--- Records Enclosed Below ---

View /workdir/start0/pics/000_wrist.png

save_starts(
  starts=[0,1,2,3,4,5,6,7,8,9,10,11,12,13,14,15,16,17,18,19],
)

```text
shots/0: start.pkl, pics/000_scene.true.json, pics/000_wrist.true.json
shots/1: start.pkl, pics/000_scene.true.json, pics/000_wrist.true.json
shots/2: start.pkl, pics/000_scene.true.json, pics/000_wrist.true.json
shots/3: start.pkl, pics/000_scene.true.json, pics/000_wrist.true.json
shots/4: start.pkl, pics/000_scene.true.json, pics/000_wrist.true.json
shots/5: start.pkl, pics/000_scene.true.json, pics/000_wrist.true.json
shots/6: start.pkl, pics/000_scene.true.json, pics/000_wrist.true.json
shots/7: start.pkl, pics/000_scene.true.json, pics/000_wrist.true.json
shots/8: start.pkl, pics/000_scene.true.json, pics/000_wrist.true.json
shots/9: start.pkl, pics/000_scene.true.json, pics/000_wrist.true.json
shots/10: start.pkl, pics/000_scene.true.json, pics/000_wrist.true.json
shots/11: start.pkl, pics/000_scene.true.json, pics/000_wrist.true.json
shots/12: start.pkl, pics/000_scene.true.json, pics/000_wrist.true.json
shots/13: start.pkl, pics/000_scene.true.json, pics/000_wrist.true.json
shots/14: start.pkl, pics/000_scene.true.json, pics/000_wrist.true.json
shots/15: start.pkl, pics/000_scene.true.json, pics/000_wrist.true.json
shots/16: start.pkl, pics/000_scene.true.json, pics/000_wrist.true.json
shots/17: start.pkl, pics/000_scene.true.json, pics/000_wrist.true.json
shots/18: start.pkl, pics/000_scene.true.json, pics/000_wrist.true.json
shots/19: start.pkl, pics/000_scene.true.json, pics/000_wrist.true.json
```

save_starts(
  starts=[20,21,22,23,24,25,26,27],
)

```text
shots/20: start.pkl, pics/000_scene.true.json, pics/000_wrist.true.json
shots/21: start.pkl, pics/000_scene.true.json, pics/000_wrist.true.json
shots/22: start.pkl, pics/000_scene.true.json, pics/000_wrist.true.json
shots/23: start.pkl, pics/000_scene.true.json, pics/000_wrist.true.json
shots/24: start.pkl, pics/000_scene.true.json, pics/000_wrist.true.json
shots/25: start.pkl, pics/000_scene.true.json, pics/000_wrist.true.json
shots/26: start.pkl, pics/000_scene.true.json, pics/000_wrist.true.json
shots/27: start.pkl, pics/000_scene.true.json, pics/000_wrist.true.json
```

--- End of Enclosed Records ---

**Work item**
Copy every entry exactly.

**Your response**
View /workdir/start0/pics/000_wrist.png

save_starts(
  starts=[0,1,2,3,4,5,6,7,8,9,10,11,12,13,14,15,16,17,18,19],
)

```text
shots/0: start.pkl, pics/000_scene.true.json, pics/000_wrist.true.json
shots/1: start.pkl, pics/000_scene.true.json, pics/000_wrist.true.json
shots/2: start.pkl, pics/000_scene.true.json, pics/000_wrist.true.json
shots/3: start.pkl, pics/000_scene.true.json, pics/000_wrist.true.json
shots/4: start.pkl, pics/000_scene.true.json, pics/000_wrist.true.json
shots/5: start.pkl, pics/000_scene.true.json, pics/000_wrist.true.json
shots/6: start.pkl, pics/000_scene.true.json, pics/000_wrist.true.json
shots/7: start.pkl, pics/000_scene.true.json, pics/000_wrist.true.json
shots/8: start.pkl, pics/000_scene.true.json, pics/000_wrist.true.json
shots/9: start.pkl, pics/000_scene.true.json, pics/000_wrist.true.json
shots/10: start.pkl, pics/000_scene.true.json, pics/000_wrist.true.json
shots/11: start.pkl, pics/000_scene.true.json, pics/000_wrist.true.json
shots/12: start.pkl, pics/000_scene.true.json, pics/000_wrist.true.json
shots/13: start.pkl, pics/000_scene.true.json, pics/000_wrist.true.json
shots/14: start.pkl, pics/000_scene.true.json, pics/000_wrist.true.json
shots/15: start.pkl, pics/000_scene.true.json, pics/000_wrist.true.json
shots/16: start.pkl, pics/000_scene.true.json, pics/000_wrist.true.json
shots/17: start.pkl, pics/000_scene.true.json, pics/000_wrist.true.json
shots/18: start.pkl, pics/000_scene.true.json, pics/000_wrist.true.json
shots/19: start.pkl, pics/000_scene.true.json, pics/000_wrist.true.json
```

save_starts(
  starts=[20,21,22,23,24,25,26,27],
)

```text
shots/20: start.pkl, pics/000_scene.true.json, pics/000_wrist.true.json
shots/21: start.pkl, pics/000_scene.true.json, pics/000_wrist.true.json
shots/22: start.pkl, pics/000_scene.true.json, pics/000_wrist.true.json
shots/23: start.pkl, pics/000_scene.true.json, pics/000_wrist.true.json
shots/24: start.pkl, pics/000_scene.true.json, pics/000_wrist.true.json
shots/25: start.pkl, pics/000_scene.true.json, pics/000_wrist.true.json
shots/26: start.pkl, pics/000_scene.true.json, pics/000_wrist.true.json
shots/27: start.pkl, pics/000_scene.true.json, pics/000_wrist.true.json
```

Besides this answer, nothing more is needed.